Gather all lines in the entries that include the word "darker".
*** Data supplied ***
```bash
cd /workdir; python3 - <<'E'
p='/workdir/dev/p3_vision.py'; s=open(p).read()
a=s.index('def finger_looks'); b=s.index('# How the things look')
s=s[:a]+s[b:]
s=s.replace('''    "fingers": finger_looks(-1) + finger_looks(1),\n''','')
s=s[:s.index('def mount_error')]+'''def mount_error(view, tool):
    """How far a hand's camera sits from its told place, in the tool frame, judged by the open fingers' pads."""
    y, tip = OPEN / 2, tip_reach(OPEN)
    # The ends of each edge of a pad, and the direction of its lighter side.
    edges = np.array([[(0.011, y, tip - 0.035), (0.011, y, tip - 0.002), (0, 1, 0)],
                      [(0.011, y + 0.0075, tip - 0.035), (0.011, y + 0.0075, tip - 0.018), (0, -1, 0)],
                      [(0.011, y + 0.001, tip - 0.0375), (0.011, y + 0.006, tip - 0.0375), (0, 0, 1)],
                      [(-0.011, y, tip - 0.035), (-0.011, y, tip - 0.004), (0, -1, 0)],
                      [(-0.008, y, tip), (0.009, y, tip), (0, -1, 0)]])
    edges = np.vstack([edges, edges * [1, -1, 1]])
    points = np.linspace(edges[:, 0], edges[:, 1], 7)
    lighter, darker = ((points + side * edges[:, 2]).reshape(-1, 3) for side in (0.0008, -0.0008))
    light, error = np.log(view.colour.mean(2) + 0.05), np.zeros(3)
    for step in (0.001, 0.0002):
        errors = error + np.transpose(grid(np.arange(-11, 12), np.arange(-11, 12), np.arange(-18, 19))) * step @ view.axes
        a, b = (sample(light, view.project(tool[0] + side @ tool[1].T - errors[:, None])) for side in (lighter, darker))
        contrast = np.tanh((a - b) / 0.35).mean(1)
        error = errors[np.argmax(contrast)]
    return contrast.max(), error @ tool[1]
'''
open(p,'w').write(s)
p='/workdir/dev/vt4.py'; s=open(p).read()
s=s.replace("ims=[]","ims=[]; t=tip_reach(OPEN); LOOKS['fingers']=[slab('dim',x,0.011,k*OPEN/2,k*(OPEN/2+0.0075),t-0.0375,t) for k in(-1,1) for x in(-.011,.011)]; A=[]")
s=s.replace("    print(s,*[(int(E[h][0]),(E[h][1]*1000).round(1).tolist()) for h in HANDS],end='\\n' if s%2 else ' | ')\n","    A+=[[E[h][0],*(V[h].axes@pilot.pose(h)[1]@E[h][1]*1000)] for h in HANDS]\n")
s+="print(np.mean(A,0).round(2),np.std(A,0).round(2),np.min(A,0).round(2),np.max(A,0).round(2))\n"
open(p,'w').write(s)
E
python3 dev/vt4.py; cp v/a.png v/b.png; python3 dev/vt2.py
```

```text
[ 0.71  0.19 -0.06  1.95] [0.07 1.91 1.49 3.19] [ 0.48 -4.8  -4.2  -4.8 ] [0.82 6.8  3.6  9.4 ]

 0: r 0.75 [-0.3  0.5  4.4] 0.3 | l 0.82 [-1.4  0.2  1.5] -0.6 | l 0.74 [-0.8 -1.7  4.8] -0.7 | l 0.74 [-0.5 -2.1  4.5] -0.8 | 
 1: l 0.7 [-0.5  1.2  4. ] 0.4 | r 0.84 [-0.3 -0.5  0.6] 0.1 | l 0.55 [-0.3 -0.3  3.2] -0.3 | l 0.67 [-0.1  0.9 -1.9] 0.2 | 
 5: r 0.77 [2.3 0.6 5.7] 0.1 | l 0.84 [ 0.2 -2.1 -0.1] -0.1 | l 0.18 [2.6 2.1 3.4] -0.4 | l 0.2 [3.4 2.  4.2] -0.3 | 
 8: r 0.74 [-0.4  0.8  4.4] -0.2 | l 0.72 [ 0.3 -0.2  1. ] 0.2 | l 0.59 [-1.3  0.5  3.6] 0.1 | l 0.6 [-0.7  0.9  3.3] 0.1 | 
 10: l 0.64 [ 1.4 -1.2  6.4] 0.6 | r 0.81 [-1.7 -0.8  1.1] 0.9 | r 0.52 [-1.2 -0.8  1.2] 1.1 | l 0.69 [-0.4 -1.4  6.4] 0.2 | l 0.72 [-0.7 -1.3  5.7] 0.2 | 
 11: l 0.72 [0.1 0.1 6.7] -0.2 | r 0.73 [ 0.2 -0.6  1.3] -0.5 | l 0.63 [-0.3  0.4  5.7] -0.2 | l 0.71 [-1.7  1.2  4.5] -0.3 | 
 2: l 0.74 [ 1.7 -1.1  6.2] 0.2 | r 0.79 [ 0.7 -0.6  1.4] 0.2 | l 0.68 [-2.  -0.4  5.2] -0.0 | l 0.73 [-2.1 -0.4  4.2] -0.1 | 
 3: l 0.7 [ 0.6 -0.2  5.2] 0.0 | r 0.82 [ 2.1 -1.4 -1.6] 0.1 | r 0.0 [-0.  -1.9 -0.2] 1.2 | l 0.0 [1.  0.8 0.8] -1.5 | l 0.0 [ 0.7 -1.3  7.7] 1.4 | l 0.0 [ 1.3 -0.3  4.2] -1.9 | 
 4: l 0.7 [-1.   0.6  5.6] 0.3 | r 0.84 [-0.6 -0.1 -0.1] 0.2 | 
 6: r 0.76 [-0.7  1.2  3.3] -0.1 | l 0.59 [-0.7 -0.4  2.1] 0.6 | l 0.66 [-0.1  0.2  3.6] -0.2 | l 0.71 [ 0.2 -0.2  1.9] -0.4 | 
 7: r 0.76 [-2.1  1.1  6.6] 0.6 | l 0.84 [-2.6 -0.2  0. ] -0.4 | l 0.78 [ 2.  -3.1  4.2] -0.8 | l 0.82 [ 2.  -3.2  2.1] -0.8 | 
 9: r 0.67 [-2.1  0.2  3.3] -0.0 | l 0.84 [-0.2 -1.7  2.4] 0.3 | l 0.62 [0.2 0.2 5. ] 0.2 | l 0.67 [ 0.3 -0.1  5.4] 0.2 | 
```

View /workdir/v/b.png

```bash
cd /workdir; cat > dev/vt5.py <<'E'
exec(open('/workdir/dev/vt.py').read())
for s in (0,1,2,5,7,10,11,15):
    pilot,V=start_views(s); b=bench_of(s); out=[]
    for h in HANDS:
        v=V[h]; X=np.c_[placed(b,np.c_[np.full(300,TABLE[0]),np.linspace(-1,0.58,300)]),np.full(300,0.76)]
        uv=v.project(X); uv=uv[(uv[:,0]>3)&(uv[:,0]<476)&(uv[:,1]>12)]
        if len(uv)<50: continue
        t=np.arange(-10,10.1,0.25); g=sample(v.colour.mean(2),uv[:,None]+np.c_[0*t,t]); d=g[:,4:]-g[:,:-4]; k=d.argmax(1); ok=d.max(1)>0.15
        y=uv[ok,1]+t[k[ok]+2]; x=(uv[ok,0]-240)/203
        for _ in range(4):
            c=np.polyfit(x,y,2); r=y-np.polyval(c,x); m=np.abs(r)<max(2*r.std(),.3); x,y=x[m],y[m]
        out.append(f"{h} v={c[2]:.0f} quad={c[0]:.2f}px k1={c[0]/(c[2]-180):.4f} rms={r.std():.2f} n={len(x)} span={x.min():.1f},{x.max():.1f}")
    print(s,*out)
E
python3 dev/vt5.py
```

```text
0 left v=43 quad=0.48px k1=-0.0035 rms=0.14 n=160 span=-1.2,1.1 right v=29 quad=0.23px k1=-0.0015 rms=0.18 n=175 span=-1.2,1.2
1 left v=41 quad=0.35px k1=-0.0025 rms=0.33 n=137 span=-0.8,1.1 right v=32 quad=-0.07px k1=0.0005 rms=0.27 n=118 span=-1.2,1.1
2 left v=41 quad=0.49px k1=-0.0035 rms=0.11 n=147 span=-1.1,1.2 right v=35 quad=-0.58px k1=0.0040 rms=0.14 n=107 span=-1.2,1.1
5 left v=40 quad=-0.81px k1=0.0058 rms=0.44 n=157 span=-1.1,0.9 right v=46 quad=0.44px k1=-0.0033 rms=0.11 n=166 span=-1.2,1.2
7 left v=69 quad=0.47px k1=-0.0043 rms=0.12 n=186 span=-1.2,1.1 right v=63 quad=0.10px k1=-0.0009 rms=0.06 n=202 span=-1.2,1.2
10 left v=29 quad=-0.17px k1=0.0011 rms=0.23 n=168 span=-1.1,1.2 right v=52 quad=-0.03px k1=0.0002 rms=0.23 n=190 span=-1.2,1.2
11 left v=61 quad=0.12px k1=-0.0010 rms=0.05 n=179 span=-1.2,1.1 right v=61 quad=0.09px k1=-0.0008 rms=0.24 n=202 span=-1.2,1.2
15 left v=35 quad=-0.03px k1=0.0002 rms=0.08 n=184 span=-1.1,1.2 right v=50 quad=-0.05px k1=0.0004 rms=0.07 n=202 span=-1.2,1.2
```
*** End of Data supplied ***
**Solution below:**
    lighter, darker = ((points + side * edges[:, 2]).reshape(-1, 3) for side in (0.0008, -0.0008))
        a, b = (sample(light, view.project(tool[0] + side @ tool[1].T - errors[:, None])) for side in (lighter, darker))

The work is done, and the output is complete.